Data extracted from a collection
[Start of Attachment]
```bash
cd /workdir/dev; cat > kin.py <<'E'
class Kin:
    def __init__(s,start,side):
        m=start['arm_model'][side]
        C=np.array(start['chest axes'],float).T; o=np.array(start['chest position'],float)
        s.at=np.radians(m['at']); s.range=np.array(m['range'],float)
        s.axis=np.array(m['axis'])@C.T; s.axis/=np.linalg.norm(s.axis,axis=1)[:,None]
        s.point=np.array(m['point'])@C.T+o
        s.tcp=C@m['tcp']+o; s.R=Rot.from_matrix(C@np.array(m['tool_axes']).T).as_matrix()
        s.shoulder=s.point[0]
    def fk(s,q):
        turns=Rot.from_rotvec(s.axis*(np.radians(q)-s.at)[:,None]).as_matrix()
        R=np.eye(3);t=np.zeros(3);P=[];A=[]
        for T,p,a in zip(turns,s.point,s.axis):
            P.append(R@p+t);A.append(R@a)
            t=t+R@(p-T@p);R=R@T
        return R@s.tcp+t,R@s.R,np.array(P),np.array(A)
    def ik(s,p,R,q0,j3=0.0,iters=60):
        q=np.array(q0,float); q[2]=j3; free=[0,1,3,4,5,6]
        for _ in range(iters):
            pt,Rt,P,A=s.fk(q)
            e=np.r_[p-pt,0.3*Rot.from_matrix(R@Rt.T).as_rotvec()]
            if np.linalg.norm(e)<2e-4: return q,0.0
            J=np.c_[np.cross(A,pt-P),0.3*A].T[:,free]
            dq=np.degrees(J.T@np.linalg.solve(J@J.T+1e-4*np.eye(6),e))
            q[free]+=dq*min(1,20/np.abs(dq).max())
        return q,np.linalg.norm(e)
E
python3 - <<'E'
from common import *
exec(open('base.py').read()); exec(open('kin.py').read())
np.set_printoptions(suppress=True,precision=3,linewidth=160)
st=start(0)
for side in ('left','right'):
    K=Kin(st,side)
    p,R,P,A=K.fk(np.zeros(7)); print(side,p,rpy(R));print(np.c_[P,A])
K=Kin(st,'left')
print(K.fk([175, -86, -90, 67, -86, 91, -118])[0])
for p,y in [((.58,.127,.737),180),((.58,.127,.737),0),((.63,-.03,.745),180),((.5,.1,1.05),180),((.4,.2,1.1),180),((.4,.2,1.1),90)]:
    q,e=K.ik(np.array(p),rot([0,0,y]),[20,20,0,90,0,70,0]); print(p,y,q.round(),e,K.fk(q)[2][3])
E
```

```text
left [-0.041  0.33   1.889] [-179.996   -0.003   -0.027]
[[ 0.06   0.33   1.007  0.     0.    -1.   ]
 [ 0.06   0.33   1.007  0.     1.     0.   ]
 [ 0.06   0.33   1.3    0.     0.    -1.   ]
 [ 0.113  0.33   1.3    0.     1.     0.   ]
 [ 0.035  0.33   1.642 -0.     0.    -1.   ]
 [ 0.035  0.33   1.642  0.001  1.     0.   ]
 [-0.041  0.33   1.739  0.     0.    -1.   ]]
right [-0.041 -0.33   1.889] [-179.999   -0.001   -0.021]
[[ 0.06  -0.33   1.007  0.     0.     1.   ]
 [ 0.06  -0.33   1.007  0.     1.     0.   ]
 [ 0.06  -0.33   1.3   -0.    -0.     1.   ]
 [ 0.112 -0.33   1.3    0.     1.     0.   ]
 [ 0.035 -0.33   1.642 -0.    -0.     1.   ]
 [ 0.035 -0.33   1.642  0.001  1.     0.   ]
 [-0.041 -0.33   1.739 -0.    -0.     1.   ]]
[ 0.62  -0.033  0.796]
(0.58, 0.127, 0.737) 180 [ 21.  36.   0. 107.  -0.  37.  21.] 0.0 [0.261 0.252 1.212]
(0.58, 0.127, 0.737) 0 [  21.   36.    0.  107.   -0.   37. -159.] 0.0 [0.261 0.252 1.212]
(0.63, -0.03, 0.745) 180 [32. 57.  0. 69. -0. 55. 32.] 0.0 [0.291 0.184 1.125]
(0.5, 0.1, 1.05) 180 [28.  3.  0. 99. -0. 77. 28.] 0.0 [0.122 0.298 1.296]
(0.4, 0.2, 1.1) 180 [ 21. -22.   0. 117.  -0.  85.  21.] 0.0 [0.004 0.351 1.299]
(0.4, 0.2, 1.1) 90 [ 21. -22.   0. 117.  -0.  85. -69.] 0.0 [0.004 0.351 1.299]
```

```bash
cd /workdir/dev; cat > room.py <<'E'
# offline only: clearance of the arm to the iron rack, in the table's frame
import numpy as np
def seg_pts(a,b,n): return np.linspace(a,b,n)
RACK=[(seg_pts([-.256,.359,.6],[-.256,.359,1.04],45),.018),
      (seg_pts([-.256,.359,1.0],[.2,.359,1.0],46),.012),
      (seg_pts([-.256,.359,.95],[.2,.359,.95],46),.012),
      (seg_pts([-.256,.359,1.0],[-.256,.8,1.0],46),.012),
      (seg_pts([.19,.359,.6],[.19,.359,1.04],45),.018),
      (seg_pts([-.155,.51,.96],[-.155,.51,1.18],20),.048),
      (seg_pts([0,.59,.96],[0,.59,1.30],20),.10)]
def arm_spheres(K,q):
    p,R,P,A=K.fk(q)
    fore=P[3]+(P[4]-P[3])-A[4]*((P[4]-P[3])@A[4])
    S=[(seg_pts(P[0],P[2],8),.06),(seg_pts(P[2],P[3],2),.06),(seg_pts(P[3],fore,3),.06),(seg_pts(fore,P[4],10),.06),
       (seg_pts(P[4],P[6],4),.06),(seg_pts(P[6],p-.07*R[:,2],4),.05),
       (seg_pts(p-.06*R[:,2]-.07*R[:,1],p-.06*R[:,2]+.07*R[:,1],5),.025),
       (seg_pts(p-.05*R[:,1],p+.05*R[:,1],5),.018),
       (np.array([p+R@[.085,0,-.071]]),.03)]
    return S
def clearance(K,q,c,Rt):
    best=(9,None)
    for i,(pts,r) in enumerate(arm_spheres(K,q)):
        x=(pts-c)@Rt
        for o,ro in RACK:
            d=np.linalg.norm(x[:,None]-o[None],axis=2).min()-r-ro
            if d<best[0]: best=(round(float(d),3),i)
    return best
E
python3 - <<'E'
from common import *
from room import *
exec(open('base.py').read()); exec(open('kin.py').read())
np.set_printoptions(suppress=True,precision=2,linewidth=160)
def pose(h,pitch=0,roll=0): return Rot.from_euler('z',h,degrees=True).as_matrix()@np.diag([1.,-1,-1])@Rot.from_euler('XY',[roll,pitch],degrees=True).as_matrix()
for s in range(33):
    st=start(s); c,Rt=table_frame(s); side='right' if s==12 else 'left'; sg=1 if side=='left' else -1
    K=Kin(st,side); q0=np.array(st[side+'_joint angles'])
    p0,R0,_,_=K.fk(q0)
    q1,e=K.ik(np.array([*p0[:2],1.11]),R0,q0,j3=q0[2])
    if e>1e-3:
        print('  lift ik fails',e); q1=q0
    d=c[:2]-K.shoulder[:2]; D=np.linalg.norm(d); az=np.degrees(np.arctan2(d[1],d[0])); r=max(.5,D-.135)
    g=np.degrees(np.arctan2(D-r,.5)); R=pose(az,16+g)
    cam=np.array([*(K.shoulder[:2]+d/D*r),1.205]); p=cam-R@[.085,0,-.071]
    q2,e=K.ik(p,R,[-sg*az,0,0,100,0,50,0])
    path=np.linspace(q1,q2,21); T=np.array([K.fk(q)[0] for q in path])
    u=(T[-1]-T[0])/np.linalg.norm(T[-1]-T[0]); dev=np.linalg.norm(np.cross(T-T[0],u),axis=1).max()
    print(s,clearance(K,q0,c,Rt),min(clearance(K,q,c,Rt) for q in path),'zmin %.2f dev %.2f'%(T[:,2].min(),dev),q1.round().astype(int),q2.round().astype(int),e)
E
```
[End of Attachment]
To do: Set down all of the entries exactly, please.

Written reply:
```bash
cd /workdir/dev; cat > kin.py <<'E'
class Kin:
    def __init__(s,start,side):
        m=start['arm_model'][side]
        C=np.array(start['chest axes'],float).T; o=np.array(start['chest position'],float)
        s.at=np.radians(m['at']); s.range=np.array(m['range'],float)
        s.axis=np.array(m['axis'])@C.T; s.axis/=np.linalg.norm(s.axis,axis=1)[:,None]
        s.point=np.array(m['point'])@C.T+o
        s.tcp=C@m['tcp']+o; s.R=Rot.from_matrix(C@np.array(m['tool_axes']).T).as_matrix()
        s.shoulder=s.point[0]
    def fk(s,q):
        turns=Rot.from_rotvec(s.axis*(np.radians(q)-s.at)[:,None]).as_matrix()
        R=np.eye(3);t=np.zeros(3);P=[];A=[]
        for T,p,a in zip(turns,s.point,s.axis):
            P.append(R@p+t);A.append(R@a)
            t=t+R@(p-T@p);R=R@T
        return R@s.tcp+t,R@s.R,np.array(P),np.array(A)
    def ik(s,p,R,q0,j3=0.0,iters=60):
        q=np.array(q0,float); q[2]=j3; free=[0,1,3,4,5,6]
        for _ in range(iters):
            pt,Rt,P,A=s.fk(q)
            e=np.r_[p-pt,0.3*Rot.from_matrix(R@Rt.T).as_rotvec()]
            if np.linalg.norm(e)<2e-4: return q,0.0
            J=np.c_[np.cross(A,pt-P),0.3*A].T[:,free]
            dq=np.degrees(J.T@np.linalg.solve(J@J.T+1e-4*np.eye(6),e))
            q[free]+=dq*min(1,20/np.abs(dq).max())
        return q,np.linalg.norm(e)
E
python3 - <<'E'
from common import *
exec(open('base.py').read()); exec(open('kin.py').read())
np.set_printoptions(suppress=True,precision=3,linewidth=160)
st=start(0)
for side in ('left','right'):
    K=Kin(st,side)
    p,R,P,A=K.fk(np.zeros(7)); print(side,p,rpy(R));print(np.c_[P,A])
K=Kin(st,'left')
print(K.fk([175, -86, -90, 67, -86, 91, -118])[0])
for p,y in [((.58,.127,.737),180),((.58,.127,.737),0),((.63,-.03,.745),180),((.5,.1,1.05),180),((.4,.2,1.1),180),((.4,.2,1.1),90)]:
    q,e=K.ik(np.array(p),rot([0,0,y]),[20,20,0,90,0,70,0]); print(p,y,q.round(),e,K.fk(q)[2][3])
E
```

```text
left [-0.041  0.33   1.889] [-179.996   -0.003   -0.027]
[[ 0.06   0.33   1.007  0.     0.    -1.   ]
 [ 0.06   0.33   1.007  0.     1.     0.   ]
 [ 0.06   0.33   1.3    0.     0.    -1.   ]
 [ 0.113  0.33   1.3    0.     1.     0.   ]
 [ 0.035  0.33   1.642 -0.     0.    -1.   ]
 [ 0.035  0.33   1.642  0.001  1.     0.   ]
 [-0.041  0.33   1.739  0.     0.    -1.   ]]
right [-0.041 -0.33   1.889] [-179.999   -0.001   -0.021]
[[ 0.06  -0.33   1.007  0.     0.     1.   ]
 [ 0.06  -0.33   1.007  0.     1.     0.   ]
 [ 0.06  -0.33   1.3   -0.    -0.     1.   ]
 [ 0.112 -0.33   1.3    0.     1.     0.   ]
 [ 0.035 -0.33   1.642 -0.    -0.     1.   ]
 [ 0.035 -0.33   1.642  0.001  1.     0.   ]
 [-0.041 -0.33   1.739 -0.    -0.     1.   ]]
[ 0.62  -0.033  0.796]
(0.58, 0.127, 0.737) 180 [ 21.  36.   0. 107.  -0.  37.  21.] 0.0 [0.261 0.252 1.212]
(0.58, 0.127, 0.737) 0 [  21.   36.    0.  107.   -0.   37. -159.] 0.0 [0.261 0.252 1.212]
(0.63, -0.03, 0.745) 180 [32. 57.  0. 69. -0. 55. 32.] 0.0 [0.291 0.184 1.125]
(0.5, 0.1, 1.05) 180 [28.  3.  0. 99. -0. 77. 28.] 0.0 [0.122 0.298 1.296]
(0.4, 0.2, 1.1) 180 [ 21. -22.   0. 117.  -0.  85.  21.] 0.0 [0.004 0.351 1.299]
(0.4, 0.2, 1.1) 90 [ 21. -22.   0. 117.  -0.  85. -69.] 0.0 [0.004 0.351 1.299]
```

```bash
cd /workdir/dev; cat > room.py <<'E'
# offline only: clearance of the arm to the iron rack, in the table's frame
import numpy as np
def seg_pts(a,b,n): return np.linspace(a,b,n)
RACK=[(seg_pts([-.256,.359,.6],[-.256,.359,1.04],45),.018),
      (seg_pts([-.256,.359,1.0],[.2,.359,1.0],46),.012),
      (seg_pts([-.256,.359,.95],[.2,.359,.95],46),.012),
      (seg_pts([-.256,.359,1.0],[-.256,.8,1.0],46),.012),
      (seg_pts([.19,.359,.6],[.19,.359,1.04],45),.018),
      (seg_pts([-.155,.51,.96],[-.155,.51,1.18],20),.048),
      (seg_pts([0,.59,.96],[0,.59,1.30],20),.10)]
def arm_spheres(K,q):
    p,R,P,A=K.fk(q)
    fore=P[3]+(P[4]-P[3])-A[4]*((P[4]-P[3])@A[4])
    S=[(seg_pts(P[0],P[2],8),.06),(seg_pts(P[2],P[3],2),.06),(seg_pts(P[3],fore,3),.06),(seg_pts(fore,P[4],10),.06),
       (seg_pts(P[4],P[6],4),.06),(seg_pts(P[6],p-.07*R[:,2],4),.05),
       (seg_pts(p-.06*R[:,2]-.07*R[:,1],p-.06*R[:,2]+.07*R[:,1],5),.025),
       (seg_pts(p-.05*R[:,1],p+.05*R[:,1],5),.018),
       (np.array([p+R@[.085,0,-.071]]),.03)]
    return S
def clearance(K,q,c,Rt):
    best=(9,None)
    for i,(pts,r) in enumerate(arm_spheres(K,q)):
        x=(pts-c)@Rt
        for o,ro in RACK:
            d=np.linalg.norm(x[:,None]-o[None],axis=2).min()-r-ro
            if d<best[0]: best=(round(float(d),3),i)
    return best
E
python3 - <<'E'
from common import *
from room import *
exec(open('base.py').read()); exec(open('kin.py').read())
np.set_printoptions(suppress=True,precision=2,linewidth=160)
def pose(h,pitch=0,roll=0): return Rot.from_euler('z',h,degrees=True).as_matrix()@np.diag([1.,-1,-1])@Rot.from_euler('XY',[roll,pitch],degrees=True).as_matrix()
for s in range(33):
    st=start(s); c,Rt=table_frame(s); side='right' if s==12 else 'left'; sg=1 if side=='left' else -1
    K=Kin(st,side); q0=np.array(st[side+'_joint angles'])
    p0,R0,_,_=K.fk(q0)
    q1,e=K.ik(np.array([*p0[:2],1.11]),R0,q0,j3=q0[2])
    if e>1e-3:
        print('  lift ik fails',e); q1=q0
    d=c[:2]-K.shoulder[:2]; D=np.linalg.norm(d); az=np.degrees(np.arctan2(d[1],d[0])); r=max(.5,D-.135)
    g=np.degrees(np.arctan2(D-r,.5)); R=pose(az,16+g)
    cam=np.array([*(K.shoulder[:2]+d/D*r),1.205]); p=cam-R@[.085,0,-.071]
    q2,e=K.ik(p,R,[-sg*az,0,0,100,0,50,0])
    path=np.linspace(q1,q2,21); T=np.array([K.fk(q)[0] for q in path])
    u=(T[-1]-T[0])/np.linalg.norm(T[-1]-T[0]); dev=np.linalg.norm(np.cross(T-T[0],u),axis=1).max()
    print(s,clearance(K,q0,c,Rt),min(clearance(K,q,c,Rt) for q in path),'zmin %.2f dev %.2f'%(T[:,2].min(),dev),q1.round().astype(int),q2.round().astype(int),e)
E
```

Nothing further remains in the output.